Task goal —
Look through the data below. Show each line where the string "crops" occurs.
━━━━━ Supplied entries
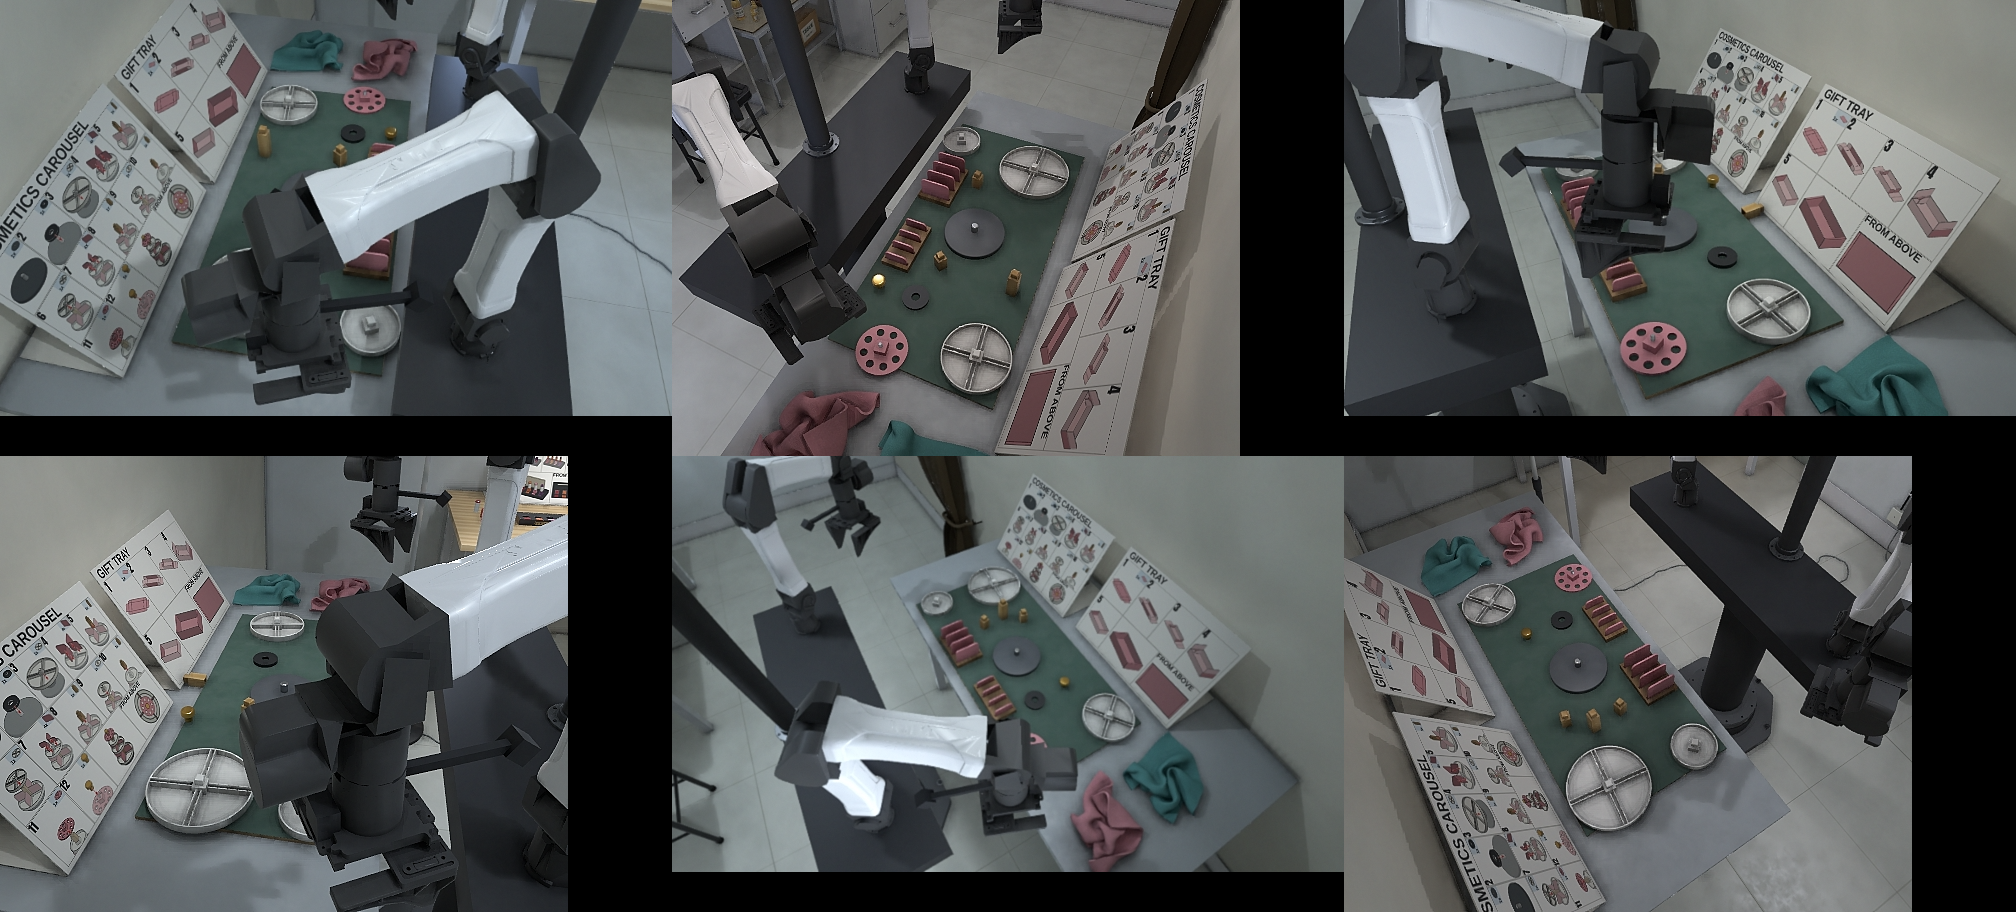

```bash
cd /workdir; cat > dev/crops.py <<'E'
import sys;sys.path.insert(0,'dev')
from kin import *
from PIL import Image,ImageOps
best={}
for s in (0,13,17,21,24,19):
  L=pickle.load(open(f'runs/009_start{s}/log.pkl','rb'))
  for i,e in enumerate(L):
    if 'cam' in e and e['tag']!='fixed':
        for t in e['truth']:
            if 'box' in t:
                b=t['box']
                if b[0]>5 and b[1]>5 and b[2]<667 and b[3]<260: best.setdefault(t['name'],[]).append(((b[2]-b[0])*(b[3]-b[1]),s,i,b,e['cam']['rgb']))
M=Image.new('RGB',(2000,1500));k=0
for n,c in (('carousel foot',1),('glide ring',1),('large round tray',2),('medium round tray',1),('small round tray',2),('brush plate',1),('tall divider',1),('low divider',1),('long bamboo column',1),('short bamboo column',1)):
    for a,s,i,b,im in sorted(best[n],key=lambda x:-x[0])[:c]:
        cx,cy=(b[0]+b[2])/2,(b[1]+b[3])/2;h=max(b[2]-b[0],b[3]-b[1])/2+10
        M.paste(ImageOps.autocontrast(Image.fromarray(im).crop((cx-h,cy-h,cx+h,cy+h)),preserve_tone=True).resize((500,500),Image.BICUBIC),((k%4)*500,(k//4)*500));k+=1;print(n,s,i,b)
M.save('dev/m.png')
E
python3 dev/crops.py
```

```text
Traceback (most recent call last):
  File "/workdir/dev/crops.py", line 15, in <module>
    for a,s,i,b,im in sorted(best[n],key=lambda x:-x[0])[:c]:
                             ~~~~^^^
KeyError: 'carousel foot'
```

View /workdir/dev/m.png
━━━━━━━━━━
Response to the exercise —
cd /workdir; cat > dev/crops.py <<'E'
python3 dev/crops.py
  File "/workdir/dev/crops.py", line 15, in <module>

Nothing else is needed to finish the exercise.